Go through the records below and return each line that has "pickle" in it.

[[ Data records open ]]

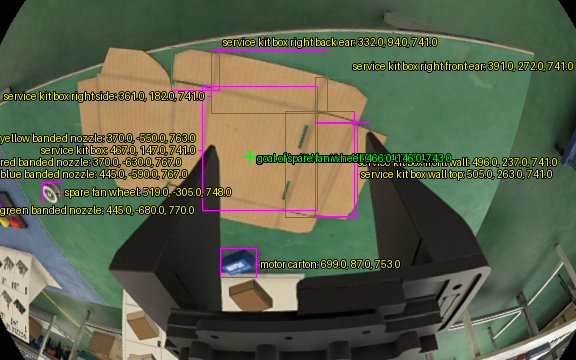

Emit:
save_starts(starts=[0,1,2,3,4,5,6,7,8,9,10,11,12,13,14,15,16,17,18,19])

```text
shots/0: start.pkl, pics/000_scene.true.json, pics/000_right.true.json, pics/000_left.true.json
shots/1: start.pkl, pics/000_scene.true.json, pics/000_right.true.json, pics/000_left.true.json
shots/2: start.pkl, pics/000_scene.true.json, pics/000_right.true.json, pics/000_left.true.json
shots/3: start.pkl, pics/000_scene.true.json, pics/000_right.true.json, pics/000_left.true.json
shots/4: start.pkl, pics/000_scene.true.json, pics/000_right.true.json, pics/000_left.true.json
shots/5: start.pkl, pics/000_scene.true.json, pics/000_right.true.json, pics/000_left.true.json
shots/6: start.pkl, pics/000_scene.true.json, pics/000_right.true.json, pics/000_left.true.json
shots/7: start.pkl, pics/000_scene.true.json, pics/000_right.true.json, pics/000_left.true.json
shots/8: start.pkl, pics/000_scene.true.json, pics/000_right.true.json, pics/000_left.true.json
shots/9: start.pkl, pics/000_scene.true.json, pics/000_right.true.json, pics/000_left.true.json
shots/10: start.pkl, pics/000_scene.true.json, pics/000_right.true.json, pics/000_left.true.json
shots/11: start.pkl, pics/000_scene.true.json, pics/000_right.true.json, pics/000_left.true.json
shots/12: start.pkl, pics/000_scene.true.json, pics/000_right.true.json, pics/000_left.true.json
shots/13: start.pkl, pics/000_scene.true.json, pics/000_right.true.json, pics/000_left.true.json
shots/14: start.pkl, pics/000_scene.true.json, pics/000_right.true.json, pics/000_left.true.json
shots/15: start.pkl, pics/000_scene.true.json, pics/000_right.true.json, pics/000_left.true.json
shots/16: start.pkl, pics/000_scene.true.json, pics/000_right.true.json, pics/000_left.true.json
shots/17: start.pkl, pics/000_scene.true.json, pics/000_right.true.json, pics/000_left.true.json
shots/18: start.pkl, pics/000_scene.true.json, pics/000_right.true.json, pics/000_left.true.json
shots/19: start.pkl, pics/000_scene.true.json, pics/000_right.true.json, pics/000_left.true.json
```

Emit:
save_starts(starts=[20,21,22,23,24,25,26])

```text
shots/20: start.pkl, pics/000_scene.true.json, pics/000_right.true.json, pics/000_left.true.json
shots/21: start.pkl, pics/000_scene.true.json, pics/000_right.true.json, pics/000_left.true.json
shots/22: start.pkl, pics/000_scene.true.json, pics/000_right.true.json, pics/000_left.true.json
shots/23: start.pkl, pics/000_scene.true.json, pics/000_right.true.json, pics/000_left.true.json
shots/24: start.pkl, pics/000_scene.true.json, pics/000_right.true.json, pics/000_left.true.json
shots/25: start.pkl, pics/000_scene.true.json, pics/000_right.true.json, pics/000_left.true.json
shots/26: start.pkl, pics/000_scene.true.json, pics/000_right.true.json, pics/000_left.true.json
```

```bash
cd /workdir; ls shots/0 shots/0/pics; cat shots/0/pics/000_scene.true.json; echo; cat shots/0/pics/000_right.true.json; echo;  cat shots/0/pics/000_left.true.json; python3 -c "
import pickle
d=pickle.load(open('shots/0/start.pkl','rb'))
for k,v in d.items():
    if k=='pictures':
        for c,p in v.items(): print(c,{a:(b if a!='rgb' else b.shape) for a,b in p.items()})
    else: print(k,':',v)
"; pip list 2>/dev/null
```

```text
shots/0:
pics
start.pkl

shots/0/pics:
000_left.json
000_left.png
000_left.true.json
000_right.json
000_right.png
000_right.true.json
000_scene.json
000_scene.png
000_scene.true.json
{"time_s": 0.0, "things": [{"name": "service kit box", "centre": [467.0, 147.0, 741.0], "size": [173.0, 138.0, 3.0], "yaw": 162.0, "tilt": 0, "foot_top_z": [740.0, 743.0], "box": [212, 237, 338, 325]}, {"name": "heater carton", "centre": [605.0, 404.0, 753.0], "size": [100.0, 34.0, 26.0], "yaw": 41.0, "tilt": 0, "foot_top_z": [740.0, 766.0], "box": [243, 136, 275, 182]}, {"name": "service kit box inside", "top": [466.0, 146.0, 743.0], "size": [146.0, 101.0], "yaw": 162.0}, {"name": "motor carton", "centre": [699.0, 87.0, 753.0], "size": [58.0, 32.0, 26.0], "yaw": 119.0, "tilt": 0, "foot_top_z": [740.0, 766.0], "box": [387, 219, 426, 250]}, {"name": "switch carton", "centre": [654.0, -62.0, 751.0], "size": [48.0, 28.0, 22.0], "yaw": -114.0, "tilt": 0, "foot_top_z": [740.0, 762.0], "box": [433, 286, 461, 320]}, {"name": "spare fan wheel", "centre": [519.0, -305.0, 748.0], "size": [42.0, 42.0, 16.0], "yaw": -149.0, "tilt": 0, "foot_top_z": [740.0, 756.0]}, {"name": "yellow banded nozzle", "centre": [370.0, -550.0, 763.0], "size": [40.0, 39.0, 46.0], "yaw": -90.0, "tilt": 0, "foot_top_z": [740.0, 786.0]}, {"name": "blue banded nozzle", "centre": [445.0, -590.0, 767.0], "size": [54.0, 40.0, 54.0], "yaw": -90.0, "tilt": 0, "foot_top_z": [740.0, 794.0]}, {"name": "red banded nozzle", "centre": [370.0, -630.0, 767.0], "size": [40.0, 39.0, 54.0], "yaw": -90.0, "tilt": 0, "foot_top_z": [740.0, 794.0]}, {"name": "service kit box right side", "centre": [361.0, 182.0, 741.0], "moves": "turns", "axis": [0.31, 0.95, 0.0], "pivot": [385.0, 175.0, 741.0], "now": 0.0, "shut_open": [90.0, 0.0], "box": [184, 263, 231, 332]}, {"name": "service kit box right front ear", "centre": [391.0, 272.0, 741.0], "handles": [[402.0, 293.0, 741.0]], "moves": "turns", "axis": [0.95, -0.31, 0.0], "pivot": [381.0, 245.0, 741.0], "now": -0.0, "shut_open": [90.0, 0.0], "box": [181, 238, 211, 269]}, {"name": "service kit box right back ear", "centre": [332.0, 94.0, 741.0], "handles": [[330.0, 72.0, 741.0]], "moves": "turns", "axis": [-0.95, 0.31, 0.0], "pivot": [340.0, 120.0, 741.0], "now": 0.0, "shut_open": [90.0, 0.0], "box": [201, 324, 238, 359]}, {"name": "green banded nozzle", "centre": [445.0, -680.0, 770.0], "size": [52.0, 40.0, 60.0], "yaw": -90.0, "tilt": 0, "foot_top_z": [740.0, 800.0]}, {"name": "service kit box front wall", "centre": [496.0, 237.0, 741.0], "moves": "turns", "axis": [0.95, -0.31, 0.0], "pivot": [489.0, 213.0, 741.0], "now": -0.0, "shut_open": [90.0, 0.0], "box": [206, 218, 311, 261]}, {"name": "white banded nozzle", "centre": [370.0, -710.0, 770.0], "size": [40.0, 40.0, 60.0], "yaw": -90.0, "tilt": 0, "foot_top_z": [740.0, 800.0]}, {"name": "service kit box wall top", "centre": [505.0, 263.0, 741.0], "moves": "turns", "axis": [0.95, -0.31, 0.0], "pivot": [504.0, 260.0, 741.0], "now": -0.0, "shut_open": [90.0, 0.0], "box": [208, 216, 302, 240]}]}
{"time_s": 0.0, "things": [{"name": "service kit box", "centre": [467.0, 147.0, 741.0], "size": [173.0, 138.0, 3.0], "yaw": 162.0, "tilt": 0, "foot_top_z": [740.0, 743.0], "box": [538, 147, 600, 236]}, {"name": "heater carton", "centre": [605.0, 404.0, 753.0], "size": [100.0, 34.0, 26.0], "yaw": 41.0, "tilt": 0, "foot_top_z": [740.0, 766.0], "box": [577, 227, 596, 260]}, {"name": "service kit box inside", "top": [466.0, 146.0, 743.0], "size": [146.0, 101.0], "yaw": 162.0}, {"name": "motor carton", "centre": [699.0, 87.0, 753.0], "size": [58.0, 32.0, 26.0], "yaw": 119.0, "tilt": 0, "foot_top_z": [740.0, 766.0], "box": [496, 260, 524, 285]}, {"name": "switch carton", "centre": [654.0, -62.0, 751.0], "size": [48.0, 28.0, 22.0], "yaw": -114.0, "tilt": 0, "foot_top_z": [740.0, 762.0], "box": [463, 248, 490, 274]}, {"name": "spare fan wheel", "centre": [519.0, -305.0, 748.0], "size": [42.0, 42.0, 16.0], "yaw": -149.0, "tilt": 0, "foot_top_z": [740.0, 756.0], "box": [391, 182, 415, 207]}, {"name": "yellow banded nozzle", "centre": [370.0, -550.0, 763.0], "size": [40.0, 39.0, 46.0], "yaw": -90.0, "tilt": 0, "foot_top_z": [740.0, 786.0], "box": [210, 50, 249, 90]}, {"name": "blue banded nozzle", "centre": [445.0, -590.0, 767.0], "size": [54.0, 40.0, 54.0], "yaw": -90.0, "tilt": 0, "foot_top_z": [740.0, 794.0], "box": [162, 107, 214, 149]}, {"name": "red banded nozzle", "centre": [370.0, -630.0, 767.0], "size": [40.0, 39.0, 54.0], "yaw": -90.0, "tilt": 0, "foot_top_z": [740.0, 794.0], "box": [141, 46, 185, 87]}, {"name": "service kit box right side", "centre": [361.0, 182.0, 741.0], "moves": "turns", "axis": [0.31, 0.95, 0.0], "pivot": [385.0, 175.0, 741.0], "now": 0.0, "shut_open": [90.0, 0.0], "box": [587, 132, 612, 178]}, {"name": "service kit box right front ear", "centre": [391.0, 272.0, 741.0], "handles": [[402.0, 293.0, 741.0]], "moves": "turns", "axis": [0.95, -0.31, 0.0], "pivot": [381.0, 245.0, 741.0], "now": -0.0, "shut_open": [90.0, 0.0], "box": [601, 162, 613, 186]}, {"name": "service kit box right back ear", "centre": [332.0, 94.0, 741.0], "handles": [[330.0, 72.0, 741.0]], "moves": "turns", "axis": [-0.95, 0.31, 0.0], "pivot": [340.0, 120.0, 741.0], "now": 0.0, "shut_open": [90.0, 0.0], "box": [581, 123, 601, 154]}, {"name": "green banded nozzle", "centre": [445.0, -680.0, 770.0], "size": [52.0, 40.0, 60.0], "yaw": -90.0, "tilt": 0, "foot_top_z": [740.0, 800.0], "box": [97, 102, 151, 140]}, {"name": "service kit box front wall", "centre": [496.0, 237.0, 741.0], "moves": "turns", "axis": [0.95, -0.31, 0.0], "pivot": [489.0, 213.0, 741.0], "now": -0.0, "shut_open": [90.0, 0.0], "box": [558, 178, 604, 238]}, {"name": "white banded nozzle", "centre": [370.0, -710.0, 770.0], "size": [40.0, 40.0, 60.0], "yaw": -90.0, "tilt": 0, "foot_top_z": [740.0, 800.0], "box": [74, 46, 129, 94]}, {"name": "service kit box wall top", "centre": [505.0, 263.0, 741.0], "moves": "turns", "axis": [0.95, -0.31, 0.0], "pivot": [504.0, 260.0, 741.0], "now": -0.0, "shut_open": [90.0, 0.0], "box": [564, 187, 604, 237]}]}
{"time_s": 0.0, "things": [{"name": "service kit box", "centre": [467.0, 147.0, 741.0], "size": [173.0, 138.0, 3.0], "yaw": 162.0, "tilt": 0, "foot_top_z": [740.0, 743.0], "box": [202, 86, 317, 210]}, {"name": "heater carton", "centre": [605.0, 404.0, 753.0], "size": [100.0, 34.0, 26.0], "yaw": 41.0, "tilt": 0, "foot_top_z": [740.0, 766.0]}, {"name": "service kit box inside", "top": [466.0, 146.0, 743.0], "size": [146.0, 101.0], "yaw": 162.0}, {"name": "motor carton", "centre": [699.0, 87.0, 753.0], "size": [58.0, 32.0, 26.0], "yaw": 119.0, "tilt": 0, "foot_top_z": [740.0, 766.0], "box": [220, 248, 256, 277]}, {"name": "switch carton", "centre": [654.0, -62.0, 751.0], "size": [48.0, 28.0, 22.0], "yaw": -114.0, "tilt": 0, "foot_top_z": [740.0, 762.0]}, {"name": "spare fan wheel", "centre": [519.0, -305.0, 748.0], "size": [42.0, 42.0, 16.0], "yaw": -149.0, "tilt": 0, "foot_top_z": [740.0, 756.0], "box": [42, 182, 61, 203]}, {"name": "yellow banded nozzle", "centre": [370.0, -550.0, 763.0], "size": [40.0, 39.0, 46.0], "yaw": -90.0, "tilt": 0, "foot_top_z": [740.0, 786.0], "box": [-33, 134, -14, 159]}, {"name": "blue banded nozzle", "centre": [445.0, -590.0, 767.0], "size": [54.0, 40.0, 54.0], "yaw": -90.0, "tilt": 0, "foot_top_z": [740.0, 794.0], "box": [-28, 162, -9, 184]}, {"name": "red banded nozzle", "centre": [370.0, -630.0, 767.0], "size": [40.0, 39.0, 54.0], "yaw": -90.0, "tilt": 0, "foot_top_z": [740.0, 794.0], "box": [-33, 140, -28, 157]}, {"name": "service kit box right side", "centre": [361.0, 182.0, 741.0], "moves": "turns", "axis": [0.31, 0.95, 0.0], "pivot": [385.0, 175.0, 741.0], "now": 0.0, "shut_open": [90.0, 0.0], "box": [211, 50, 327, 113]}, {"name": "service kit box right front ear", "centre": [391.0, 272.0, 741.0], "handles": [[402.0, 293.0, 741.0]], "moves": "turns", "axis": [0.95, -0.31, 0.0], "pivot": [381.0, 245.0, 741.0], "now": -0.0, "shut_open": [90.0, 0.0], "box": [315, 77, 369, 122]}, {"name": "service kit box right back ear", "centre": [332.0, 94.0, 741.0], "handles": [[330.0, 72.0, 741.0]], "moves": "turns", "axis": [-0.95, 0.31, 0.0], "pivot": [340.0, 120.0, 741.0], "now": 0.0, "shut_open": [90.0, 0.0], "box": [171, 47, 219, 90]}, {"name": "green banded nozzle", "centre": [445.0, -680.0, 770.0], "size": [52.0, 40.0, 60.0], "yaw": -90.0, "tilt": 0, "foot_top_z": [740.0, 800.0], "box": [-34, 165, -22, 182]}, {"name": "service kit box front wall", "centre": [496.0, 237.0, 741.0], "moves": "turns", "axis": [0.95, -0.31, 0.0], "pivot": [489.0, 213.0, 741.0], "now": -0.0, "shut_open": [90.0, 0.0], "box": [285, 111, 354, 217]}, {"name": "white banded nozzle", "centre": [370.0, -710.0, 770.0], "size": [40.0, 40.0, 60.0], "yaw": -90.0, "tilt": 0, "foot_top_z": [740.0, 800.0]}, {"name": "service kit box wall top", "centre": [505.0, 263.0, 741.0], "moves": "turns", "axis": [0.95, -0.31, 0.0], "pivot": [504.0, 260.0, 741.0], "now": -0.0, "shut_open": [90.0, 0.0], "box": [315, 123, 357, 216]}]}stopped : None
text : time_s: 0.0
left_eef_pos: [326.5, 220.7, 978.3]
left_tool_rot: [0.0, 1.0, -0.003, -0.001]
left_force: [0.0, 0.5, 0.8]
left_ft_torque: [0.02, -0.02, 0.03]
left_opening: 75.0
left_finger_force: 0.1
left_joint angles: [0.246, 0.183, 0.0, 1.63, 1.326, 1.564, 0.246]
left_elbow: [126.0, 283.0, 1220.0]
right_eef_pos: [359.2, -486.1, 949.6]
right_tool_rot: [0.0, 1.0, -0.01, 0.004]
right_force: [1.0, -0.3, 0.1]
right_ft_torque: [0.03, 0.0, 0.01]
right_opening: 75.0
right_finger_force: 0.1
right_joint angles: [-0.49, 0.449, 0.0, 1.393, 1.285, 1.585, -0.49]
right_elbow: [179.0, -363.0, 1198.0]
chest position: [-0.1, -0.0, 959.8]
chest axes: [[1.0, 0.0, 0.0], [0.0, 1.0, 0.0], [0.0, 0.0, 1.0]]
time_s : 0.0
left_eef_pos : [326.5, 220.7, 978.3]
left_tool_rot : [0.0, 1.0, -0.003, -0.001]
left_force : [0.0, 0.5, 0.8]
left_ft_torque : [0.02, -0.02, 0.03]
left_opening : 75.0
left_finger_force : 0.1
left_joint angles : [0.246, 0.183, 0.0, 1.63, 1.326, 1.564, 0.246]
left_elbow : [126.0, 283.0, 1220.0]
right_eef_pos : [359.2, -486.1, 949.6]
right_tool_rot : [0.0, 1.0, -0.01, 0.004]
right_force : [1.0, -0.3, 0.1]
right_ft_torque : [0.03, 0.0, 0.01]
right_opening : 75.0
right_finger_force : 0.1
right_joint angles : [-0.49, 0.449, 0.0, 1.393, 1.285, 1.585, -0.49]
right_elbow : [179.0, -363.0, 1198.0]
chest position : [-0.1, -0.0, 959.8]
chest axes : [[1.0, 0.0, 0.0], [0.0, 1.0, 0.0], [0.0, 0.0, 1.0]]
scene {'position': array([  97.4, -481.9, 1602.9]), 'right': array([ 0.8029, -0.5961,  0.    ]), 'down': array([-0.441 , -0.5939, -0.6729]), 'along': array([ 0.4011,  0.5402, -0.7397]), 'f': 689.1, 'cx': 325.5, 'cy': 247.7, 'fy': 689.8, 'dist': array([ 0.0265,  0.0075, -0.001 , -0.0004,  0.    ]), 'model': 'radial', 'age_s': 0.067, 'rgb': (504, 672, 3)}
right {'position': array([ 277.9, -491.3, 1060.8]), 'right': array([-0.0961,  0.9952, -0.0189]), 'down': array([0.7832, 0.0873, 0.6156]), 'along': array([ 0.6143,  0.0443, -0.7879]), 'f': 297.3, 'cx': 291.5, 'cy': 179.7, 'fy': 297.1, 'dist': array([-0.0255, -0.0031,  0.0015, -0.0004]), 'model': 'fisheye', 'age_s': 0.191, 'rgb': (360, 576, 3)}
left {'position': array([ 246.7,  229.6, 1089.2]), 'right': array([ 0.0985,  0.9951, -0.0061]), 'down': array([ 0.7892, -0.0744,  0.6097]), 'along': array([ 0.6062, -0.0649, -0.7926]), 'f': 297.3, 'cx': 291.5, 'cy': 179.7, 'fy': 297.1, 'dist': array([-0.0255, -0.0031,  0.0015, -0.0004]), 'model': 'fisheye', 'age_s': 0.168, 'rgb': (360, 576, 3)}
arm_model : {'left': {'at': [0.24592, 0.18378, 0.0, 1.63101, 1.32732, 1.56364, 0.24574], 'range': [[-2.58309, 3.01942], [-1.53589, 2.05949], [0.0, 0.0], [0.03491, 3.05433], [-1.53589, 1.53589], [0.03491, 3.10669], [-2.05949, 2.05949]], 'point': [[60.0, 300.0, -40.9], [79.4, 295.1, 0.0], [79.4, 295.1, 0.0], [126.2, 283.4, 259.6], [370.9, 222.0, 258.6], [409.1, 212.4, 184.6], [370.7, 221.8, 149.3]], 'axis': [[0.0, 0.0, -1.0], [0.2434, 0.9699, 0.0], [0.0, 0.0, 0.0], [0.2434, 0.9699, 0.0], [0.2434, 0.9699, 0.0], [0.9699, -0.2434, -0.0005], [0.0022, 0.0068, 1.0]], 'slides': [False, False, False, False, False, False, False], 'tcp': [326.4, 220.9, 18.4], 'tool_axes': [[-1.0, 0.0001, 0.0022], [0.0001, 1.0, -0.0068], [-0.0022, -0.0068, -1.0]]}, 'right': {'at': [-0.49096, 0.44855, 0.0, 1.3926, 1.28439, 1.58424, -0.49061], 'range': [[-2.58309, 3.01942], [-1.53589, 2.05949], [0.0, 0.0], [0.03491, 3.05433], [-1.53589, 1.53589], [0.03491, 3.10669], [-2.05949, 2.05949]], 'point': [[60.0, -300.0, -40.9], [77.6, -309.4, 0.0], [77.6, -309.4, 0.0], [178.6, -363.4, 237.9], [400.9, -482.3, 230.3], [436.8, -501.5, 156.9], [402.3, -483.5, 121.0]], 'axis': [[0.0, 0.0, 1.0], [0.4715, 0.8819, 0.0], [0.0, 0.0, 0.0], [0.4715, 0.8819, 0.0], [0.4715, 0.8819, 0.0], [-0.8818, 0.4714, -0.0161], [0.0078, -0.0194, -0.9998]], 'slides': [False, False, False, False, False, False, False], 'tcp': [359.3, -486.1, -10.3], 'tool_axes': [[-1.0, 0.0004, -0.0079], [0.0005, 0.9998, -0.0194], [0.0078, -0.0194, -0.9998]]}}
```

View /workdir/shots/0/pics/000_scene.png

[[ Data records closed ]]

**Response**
import pickle
d=pickle.load(open('shots/0/start.pkl','rb'))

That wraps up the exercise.